Week 13 — Transforms and DSP: Laplace, z-Transform, Filters, and the FFT

Overview

This week generalizes the Fourier transform to the complex plane (Laplace for continuous time, the z-transform for discrete) where poles and zeros encode stability and system behavior, then turns to practical digital signal processing: designing FIR and IIR filters, the discrete Fourier transform and circular convolution, and the fast Fourier transform that makes spectral computation cheap. This is where the theory becomes the algorithm you actually run.

Readings

OWN Ch 9 — Laplace transform. Region of convergence, poles/zeros, stability, LTI analysis.
OWN Ch 10 — z-transform. ROC, poles/zeros, difference equations, discrete-time stability.
O&S Ch 4 — Sampling of continuous-time signals (review and depth).
O&S Ch 7 — Filter design. FIR/IIR, window and frequency-sampling methods.
O&S Ch 8 — DFT. Definition, circular convolution, properties.
O&S Ch 9 — Computation of the DFT. FFT algorithms and complexity.
O&S Ch 10 — Fourier analysis using the DFT. Windowing, spectral leakage, the STFT.

Key Concepts

Laplace and z-transforms

The Laplace transform \(X(s) = \int_0^\infty x(t)e^{-st}\,dt\) generalizes the Fourier transform to complex \(s = \sigma + j\omega\); the z-transform \(X(z) = \sum_n x[n]z^{-n}\) does the same for discrete time. The region of convergence matters as much as the formula. A rational transform is described by its poles and zeros, and stability is read off pole locations:

Continuous-time LTI is stable iff all poles lie in the left half-plane (\(\operatorname{Re}(s) < 0\)).
Discrete-time LTI is stable iff all poles lie inside the unit circle (\(|z| < 1\)).

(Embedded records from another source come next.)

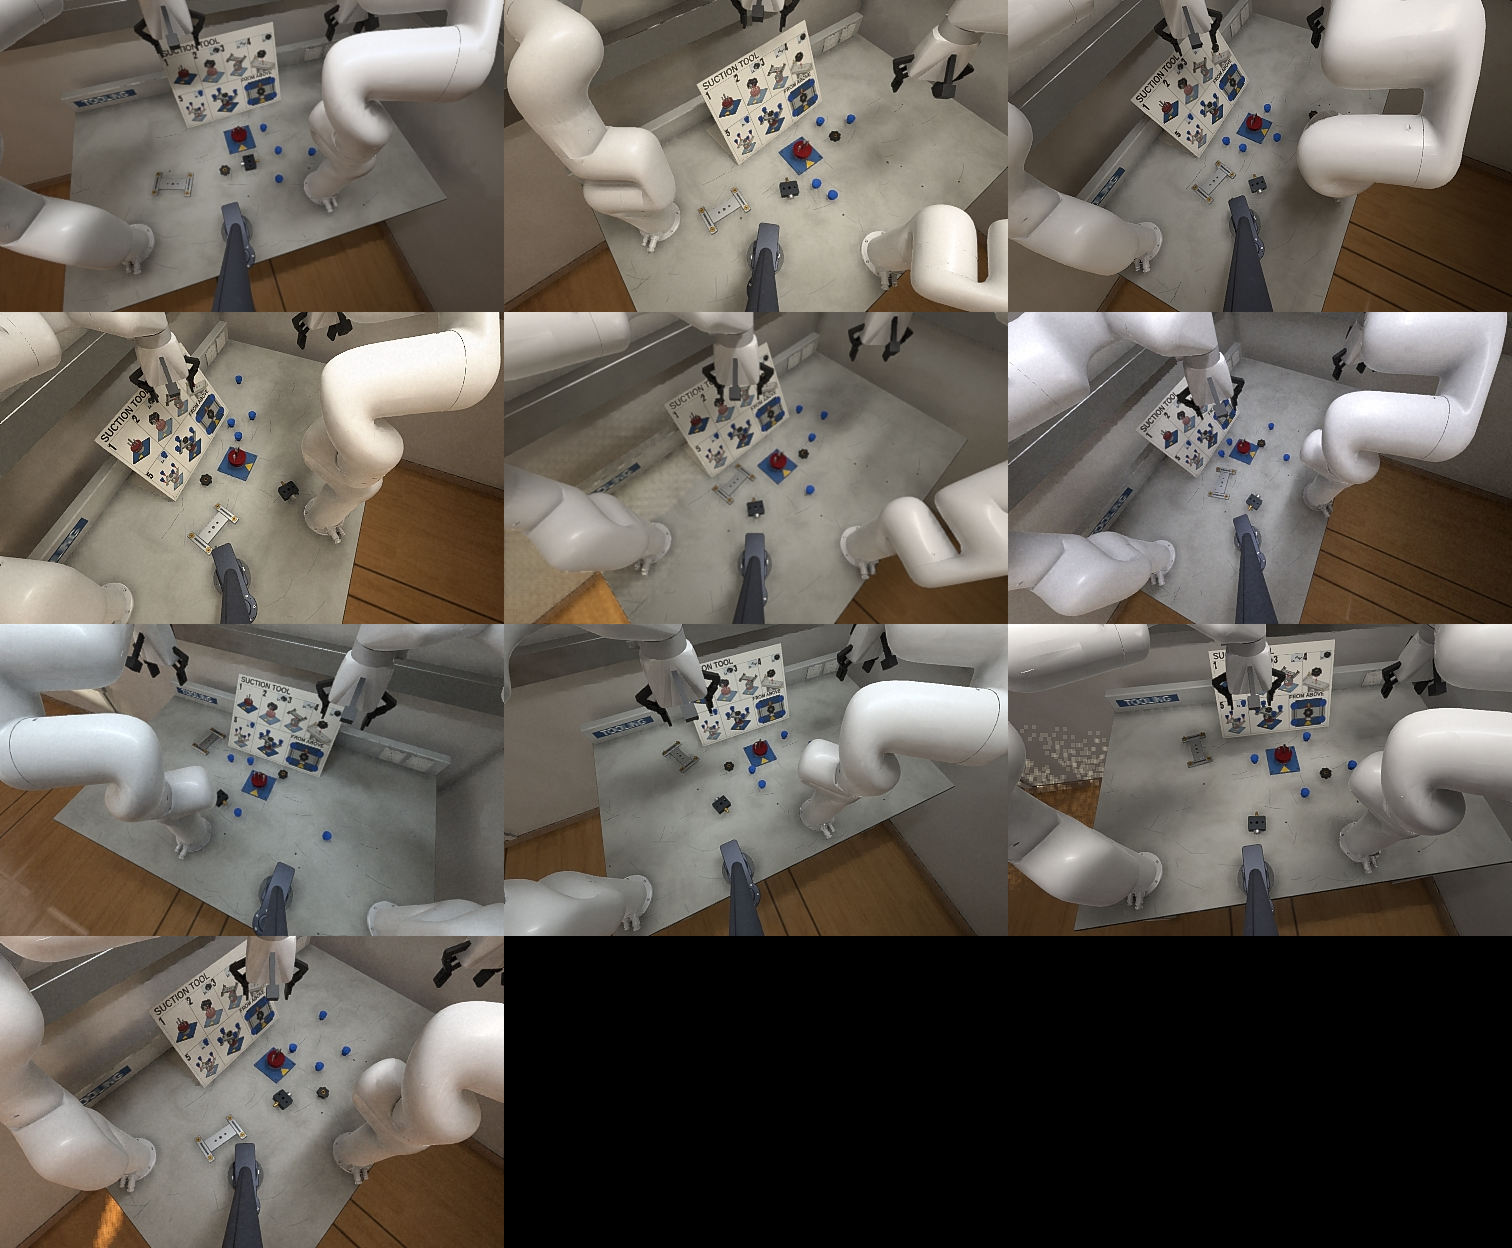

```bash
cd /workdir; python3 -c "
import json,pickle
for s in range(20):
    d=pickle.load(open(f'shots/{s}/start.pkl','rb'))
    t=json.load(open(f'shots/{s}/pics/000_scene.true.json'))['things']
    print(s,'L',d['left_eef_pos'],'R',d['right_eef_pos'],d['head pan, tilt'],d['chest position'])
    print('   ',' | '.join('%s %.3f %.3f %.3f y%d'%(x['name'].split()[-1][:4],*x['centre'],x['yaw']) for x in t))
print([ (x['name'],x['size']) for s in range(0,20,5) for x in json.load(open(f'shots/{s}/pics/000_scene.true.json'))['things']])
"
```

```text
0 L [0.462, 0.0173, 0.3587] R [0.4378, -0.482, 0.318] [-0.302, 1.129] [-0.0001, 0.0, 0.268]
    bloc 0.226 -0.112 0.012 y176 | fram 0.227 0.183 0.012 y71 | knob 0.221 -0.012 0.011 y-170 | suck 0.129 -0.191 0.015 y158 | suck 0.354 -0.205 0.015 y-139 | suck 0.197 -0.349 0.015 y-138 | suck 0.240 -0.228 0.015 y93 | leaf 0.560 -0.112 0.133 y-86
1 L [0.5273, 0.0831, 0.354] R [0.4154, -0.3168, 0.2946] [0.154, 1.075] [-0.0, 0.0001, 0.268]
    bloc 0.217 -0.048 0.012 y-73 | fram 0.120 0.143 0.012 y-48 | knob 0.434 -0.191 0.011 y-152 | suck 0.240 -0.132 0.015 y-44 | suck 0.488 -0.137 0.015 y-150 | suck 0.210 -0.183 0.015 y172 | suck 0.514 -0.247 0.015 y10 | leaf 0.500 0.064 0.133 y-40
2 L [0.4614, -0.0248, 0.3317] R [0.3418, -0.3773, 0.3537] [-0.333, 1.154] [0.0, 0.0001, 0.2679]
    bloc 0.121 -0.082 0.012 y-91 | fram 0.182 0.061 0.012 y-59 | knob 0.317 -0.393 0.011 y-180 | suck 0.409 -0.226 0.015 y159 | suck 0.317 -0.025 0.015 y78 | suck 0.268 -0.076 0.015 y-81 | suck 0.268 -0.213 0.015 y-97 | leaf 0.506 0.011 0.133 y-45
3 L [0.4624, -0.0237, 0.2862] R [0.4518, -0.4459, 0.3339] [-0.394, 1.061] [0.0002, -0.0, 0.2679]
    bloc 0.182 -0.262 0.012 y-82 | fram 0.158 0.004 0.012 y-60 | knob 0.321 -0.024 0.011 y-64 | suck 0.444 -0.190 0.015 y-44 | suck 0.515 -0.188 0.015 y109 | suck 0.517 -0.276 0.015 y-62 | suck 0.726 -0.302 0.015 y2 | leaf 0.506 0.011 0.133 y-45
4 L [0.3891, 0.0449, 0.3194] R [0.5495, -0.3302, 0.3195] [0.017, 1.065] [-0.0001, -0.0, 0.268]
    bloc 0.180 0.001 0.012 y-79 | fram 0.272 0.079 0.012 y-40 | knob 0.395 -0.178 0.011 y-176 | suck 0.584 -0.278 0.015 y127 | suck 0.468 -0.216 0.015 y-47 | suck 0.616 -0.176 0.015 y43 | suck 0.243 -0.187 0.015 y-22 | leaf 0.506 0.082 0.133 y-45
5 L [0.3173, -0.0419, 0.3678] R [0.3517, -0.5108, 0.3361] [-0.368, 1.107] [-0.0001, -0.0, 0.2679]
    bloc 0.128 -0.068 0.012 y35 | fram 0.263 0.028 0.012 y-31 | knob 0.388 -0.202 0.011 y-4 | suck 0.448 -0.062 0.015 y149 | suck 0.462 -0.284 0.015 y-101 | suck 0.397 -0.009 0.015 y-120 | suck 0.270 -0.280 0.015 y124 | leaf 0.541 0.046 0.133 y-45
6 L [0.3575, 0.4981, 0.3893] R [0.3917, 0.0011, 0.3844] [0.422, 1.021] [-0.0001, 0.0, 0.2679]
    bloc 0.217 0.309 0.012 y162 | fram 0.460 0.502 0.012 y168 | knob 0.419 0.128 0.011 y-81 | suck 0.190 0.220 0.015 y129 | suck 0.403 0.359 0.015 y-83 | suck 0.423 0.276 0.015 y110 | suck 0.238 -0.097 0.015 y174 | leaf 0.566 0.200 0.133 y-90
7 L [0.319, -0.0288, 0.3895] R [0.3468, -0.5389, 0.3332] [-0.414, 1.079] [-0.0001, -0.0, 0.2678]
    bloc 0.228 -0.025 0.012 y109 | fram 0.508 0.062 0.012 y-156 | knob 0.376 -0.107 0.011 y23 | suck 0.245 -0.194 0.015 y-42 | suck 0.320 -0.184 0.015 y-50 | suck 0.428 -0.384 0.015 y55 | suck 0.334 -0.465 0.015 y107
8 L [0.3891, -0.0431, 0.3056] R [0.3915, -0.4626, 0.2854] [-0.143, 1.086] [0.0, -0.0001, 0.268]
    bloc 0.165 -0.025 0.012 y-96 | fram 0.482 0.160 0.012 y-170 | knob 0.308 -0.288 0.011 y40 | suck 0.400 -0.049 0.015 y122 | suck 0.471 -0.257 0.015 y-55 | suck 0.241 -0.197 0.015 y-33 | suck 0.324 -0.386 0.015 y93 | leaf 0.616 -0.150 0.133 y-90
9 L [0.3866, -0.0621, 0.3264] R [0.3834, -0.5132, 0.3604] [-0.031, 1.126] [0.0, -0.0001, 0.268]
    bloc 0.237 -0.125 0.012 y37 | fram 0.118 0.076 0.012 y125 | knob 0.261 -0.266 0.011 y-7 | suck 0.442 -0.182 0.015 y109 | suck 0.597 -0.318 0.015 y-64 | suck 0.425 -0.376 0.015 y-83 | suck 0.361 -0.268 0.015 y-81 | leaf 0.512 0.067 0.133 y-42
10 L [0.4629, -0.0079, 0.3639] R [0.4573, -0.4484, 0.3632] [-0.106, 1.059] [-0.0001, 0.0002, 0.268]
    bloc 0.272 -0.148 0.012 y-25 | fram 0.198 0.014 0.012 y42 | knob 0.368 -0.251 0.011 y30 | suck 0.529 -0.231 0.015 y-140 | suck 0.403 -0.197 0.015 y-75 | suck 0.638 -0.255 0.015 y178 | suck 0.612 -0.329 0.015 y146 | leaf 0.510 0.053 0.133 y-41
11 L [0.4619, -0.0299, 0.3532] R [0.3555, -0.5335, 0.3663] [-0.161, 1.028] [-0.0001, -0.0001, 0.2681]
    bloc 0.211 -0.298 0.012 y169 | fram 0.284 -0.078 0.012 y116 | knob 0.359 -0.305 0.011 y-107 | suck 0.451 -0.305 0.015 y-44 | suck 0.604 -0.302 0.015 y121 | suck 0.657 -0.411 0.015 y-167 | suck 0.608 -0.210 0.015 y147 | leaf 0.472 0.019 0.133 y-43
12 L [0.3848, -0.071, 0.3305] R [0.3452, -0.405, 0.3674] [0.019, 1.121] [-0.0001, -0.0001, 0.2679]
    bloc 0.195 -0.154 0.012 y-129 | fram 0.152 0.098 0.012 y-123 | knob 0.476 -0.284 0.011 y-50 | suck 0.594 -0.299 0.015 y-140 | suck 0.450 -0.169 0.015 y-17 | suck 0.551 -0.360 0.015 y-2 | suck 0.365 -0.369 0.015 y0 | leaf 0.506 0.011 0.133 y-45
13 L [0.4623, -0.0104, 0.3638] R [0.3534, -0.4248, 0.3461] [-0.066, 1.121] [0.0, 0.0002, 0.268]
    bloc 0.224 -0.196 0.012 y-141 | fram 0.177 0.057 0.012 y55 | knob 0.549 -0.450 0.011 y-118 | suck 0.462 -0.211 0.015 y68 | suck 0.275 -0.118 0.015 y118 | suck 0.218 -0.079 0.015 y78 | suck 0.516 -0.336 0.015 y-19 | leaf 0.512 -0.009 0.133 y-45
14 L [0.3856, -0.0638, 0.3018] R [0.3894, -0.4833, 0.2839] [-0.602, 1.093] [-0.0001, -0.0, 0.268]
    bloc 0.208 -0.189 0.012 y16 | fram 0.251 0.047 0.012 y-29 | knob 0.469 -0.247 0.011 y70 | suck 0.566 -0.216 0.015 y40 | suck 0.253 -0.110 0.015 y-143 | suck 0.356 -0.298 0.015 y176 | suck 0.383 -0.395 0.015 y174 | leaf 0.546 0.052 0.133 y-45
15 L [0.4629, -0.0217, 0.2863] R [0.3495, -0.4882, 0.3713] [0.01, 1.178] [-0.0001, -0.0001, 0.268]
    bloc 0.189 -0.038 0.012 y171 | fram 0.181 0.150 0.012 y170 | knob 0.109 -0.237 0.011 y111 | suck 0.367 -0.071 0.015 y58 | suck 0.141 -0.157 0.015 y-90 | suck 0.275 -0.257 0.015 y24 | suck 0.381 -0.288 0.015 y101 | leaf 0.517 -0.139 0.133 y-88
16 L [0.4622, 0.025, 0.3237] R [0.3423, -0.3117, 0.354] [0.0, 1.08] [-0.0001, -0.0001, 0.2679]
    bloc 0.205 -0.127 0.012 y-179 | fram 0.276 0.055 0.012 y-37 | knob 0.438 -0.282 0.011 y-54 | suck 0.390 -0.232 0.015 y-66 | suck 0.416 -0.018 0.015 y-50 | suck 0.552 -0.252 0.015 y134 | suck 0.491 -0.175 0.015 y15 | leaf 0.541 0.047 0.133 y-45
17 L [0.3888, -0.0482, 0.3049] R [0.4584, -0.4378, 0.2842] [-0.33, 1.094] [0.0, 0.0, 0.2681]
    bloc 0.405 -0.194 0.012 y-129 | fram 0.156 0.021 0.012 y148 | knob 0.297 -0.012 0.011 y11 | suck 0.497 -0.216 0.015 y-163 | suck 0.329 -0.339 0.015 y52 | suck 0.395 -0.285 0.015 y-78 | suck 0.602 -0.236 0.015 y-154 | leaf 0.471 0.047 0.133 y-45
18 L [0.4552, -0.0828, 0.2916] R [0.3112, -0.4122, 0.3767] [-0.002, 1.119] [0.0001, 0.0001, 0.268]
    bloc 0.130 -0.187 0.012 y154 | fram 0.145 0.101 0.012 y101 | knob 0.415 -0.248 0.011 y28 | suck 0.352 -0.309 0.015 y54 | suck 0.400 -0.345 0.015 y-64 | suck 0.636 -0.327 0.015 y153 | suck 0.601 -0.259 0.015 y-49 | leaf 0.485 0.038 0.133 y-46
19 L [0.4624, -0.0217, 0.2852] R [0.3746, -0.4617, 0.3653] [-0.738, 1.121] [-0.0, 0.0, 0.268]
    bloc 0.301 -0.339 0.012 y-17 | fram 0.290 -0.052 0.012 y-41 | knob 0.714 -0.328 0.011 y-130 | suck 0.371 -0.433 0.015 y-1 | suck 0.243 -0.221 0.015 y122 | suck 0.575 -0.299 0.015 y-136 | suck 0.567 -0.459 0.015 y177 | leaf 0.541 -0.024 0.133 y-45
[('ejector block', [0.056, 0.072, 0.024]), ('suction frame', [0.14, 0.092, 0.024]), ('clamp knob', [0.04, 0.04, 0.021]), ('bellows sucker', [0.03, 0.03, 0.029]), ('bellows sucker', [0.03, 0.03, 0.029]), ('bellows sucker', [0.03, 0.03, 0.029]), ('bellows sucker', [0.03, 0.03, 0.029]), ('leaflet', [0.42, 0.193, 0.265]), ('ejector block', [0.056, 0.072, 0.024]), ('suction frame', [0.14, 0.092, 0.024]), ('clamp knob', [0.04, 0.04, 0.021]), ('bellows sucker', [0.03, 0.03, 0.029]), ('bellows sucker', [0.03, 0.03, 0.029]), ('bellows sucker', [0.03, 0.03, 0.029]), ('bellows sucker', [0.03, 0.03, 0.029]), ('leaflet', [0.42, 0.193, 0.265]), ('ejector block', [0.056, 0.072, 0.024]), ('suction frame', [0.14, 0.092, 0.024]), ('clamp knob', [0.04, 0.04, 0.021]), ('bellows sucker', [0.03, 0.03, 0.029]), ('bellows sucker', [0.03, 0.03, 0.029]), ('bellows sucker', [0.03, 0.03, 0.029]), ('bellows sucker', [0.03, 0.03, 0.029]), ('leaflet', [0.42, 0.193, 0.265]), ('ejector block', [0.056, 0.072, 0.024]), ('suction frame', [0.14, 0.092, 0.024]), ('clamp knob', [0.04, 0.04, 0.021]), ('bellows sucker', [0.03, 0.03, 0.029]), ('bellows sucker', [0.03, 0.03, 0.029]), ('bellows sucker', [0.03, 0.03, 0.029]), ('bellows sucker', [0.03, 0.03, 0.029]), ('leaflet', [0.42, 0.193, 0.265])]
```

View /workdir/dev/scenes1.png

Difference equations \(\sum_k a_k y[n-k] = \sum_k b_k x[n-k]\) transform into the rational system function \(H(z) = B(z)/A(z)\) — the algebra of designing and analyzing filters.

Filter design

A filter shapes a signal’s spectrum (low-pass, high-pass, band-pass). FIR filters have finite impulse response, are always stable, and can have exactly linear phase; they are designed by windowing an ideal response or by frequency sampling, trading transition width against length. IIR filters use feedback (poles), achieving sharp responses with fewer coefficients but risking instability and nonlinear phase; they are often designed from analog prototypes (Butterworth, Chebyshev) via the bilinear transform.

DFT and circular convolution

The discrete Fourier transform samples the spectrum of a length-\(N\) sequence:

\[X[k] = \sum_{n=0}^{N-1} x[n]\,e^{-j 2\pi k n / N}, \qquad k = 0,\dots,N-1.\]

The DFT implements circular (not linear) convolution; linear convolution is recovered by zero-padding to avoid time-domain wraparound. The DFT is the practical, finite, computable version of the transforms in Week 12.

The FFT

The fast Fourier transform computes the DFT in \(O(N\log N)\) instead of \(O(N^2)\) by recursively splitting the sum (radix-2 decimation-in-time/frequency exploits the divide-and-conquer structure of Week 14). This single algorithmic improvement is what makes real-time spectral processing, fast convolution, and polynomial multiplication feasible.

Windowing and the STFT

Analyzing a finite chunk of a signal multiplies it by a window, which convolves the spectrum with the window’s transform and causes spectral leakage; window choice (Hann, Hamming, Blackman) trades main-lobe width against side-lobe height. The short-time Fourier transform slides a window to produce a time–frequency spectrogram — the front end of audio and speech pipelines.

Connections

Backward: the region of convergence, poles/zeros, and Laurent expansions used here are exactly the complex analysis of Week 11.
Forward: pole/zero stability and the FFT recur in performance work and the algorithmic complexity of Week 14; spectral/Fourier methods reappear in optics (Week 18).
Across courses: digital filtering and state estimation front ends (Course 1), spectrogram/MFCC features for speech (Course 3), DSP and performance kernels (Course 4).